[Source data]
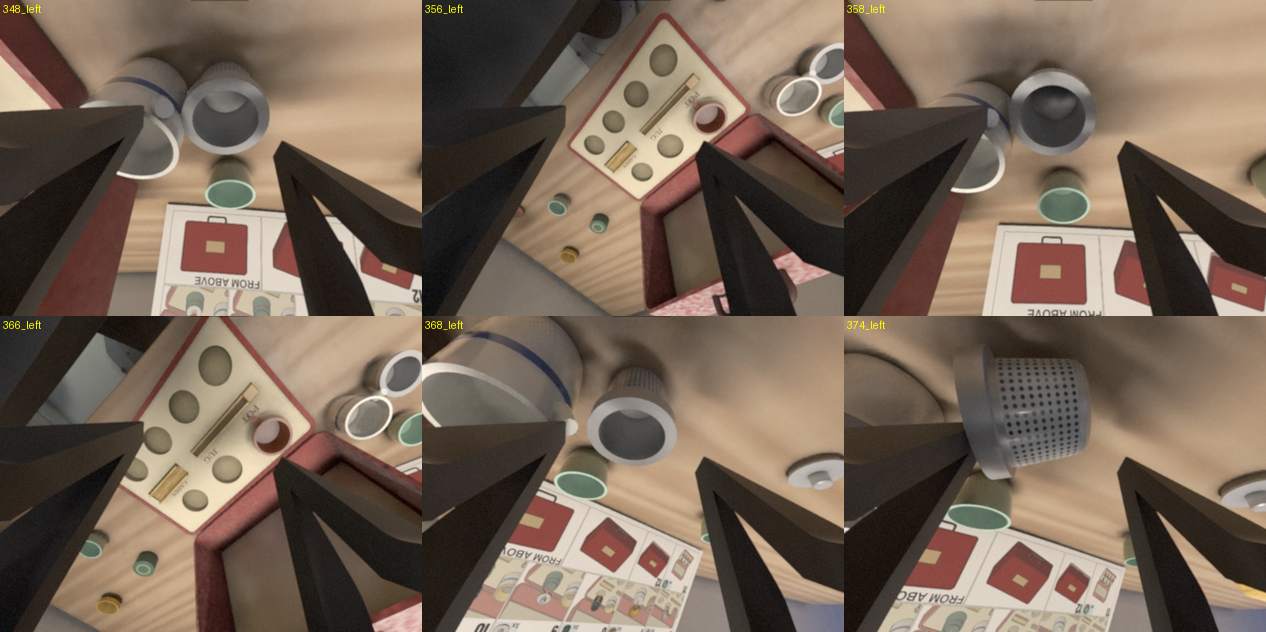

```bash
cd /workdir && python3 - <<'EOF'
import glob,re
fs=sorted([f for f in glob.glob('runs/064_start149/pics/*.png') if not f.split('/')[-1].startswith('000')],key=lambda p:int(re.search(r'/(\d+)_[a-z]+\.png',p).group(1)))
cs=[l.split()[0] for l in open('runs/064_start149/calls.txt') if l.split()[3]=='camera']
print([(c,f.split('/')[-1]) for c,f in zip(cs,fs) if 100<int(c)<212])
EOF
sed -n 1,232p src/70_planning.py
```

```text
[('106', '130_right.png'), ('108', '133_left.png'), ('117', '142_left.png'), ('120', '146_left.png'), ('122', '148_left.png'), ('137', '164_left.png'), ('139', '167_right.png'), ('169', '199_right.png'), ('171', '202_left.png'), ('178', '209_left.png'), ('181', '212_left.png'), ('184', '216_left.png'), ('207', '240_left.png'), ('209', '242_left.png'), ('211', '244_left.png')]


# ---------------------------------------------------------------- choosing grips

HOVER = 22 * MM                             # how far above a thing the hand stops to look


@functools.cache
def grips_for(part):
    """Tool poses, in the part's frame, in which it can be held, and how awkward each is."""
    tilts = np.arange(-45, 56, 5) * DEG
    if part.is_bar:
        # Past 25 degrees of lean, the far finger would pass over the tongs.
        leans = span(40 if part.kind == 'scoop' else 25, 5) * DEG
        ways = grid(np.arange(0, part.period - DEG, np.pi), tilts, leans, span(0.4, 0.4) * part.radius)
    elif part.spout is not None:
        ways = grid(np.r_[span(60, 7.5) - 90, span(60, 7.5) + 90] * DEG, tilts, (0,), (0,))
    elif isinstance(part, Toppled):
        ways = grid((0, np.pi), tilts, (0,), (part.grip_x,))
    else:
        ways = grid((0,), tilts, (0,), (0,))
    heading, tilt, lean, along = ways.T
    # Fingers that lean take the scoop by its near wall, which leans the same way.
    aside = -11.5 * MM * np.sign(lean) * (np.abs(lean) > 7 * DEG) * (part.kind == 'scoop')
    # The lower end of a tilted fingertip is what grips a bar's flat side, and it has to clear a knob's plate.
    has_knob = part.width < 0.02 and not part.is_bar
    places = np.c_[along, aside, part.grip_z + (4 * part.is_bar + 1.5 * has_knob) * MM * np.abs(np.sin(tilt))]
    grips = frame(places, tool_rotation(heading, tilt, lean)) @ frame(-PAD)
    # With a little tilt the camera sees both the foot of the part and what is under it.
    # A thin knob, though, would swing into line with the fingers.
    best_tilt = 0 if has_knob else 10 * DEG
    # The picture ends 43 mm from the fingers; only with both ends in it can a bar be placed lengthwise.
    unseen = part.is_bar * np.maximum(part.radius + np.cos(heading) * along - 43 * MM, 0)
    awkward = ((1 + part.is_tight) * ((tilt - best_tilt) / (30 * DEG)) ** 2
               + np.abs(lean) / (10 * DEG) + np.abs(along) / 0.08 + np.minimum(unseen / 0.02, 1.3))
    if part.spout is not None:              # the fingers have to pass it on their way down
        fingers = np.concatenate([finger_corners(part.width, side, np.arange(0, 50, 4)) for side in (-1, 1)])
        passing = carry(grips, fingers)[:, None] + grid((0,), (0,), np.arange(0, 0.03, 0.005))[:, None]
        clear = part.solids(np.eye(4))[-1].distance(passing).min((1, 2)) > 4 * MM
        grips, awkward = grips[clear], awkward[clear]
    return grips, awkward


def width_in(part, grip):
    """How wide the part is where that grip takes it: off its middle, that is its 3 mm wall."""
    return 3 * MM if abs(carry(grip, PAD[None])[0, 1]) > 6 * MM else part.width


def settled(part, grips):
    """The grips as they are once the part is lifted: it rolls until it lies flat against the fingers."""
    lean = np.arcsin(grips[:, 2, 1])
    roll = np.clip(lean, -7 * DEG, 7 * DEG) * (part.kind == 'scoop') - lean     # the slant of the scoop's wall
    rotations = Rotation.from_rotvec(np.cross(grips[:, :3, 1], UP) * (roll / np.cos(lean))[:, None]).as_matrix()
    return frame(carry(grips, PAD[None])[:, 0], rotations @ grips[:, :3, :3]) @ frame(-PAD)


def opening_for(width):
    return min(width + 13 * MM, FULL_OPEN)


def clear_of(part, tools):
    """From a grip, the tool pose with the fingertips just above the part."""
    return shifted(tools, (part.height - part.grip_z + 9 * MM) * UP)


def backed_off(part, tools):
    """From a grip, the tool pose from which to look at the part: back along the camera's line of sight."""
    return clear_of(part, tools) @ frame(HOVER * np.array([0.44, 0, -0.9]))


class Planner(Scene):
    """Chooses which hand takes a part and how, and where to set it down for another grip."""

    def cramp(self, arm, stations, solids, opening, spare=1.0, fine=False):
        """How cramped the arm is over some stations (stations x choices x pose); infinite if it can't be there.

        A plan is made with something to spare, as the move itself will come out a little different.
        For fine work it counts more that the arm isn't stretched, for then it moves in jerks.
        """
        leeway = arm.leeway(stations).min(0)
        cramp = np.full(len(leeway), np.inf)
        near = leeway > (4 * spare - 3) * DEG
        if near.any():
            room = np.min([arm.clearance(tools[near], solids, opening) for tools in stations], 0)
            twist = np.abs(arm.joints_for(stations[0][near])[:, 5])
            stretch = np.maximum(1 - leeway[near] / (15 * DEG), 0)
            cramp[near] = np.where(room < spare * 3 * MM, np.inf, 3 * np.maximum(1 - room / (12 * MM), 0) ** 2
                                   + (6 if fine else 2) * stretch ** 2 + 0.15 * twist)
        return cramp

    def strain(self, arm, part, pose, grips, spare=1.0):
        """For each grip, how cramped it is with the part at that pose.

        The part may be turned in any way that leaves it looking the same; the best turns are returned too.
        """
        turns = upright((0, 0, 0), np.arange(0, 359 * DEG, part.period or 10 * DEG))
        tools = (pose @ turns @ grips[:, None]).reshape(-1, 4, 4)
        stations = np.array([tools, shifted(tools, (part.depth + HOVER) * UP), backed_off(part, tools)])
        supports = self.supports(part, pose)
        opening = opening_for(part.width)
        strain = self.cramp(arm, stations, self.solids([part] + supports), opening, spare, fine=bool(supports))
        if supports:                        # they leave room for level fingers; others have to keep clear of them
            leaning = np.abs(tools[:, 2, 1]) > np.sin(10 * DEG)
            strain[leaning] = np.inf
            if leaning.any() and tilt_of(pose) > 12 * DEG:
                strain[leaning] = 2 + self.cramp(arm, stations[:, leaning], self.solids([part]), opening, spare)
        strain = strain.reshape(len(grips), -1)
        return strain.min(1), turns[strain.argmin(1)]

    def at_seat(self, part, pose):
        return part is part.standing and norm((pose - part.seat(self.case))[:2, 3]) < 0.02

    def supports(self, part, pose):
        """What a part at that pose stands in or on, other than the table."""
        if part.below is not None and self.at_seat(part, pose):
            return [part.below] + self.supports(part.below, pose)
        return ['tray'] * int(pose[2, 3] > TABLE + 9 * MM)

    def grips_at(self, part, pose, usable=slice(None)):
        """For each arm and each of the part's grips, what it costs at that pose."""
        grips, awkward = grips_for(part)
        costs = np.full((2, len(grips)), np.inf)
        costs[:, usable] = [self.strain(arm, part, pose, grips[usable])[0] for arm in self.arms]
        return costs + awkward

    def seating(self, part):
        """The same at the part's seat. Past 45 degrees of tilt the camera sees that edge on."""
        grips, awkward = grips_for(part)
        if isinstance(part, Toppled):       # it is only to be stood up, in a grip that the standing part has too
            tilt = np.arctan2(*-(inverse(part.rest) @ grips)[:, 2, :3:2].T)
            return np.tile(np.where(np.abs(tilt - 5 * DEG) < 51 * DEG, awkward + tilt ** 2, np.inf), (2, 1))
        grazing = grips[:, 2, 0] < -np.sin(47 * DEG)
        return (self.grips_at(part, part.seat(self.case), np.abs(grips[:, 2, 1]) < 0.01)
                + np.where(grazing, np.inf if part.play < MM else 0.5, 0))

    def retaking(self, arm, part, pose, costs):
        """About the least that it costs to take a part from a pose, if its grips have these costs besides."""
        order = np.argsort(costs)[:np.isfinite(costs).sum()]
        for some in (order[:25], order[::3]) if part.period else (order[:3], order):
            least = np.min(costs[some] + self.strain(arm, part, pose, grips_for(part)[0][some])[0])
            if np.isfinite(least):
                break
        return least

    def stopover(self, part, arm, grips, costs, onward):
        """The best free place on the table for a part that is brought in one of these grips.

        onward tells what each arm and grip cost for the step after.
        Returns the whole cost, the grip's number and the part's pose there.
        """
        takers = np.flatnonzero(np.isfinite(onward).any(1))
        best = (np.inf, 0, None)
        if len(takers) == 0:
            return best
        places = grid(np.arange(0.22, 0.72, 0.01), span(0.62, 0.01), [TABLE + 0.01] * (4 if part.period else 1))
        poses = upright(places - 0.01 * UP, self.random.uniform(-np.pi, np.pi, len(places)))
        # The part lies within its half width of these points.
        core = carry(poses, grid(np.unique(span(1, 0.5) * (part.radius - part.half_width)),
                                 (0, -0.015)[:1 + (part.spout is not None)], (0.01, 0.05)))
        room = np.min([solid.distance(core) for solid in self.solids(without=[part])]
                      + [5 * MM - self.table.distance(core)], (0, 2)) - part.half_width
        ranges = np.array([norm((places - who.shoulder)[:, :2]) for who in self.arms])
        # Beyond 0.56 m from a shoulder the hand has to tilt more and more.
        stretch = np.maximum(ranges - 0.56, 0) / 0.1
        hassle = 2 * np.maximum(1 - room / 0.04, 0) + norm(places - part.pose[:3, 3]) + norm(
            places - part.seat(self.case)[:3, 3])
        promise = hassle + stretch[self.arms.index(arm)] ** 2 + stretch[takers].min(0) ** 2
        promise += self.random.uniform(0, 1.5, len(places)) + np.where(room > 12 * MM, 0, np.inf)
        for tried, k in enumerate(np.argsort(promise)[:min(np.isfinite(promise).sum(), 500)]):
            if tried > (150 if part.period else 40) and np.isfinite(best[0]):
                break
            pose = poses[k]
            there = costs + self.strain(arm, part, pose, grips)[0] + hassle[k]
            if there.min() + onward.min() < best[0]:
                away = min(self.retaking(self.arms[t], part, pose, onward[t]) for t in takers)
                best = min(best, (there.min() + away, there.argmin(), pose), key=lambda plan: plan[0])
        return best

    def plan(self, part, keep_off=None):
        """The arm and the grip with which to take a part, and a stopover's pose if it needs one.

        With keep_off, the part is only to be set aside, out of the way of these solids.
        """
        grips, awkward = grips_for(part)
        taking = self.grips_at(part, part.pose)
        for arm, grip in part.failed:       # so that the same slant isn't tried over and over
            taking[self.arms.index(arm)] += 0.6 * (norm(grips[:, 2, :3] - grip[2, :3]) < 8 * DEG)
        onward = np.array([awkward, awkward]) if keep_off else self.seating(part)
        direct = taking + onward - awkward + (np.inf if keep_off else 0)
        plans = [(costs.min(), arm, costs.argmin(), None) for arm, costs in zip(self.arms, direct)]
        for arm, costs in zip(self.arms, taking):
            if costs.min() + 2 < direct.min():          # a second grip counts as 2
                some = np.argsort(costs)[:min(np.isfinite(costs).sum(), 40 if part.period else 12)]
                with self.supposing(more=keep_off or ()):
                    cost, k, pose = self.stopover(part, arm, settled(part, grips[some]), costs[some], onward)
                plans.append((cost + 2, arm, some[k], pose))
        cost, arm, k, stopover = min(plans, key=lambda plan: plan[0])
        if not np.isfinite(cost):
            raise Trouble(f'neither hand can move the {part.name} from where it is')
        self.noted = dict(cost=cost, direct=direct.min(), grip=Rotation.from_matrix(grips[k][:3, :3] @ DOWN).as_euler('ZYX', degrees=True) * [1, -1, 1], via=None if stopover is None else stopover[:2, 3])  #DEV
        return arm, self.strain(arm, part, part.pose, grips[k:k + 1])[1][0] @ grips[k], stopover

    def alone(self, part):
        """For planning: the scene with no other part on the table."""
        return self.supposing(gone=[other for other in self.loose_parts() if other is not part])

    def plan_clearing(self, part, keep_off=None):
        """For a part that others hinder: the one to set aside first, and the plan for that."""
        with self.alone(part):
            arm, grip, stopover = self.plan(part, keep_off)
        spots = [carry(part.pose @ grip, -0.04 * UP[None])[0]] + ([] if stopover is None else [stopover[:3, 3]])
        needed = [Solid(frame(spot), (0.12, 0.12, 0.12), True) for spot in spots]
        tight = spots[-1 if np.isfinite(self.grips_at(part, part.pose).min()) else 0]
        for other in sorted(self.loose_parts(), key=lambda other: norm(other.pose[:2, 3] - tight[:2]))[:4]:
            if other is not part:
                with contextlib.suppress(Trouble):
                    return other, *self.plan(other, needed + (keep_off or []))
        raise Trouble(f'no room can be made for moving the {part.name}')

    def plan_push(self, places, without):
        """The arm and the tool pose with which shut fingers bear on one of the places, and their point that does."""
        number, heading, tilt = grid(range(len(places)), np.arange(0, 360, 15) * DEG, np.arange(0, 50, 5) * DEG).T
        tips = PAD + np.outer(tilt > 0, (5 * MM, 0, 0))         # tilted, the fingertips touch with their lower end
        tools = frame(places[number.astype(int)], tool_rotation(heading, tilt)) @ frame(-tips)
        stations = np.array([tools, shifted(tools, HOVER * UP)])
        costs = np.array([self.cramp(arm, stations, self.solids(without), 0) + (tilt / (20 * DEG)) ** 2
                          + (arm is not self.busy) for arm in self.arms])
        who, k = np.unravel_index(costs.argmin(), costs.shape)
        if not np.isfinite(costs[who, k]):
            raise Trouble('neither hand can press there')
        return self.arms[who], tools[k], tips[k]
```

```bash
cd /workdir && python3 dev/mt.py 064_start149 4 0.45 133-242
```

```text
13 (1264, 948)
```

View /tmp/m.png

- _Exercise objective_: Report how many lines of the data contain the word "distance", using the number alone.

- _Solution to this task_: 3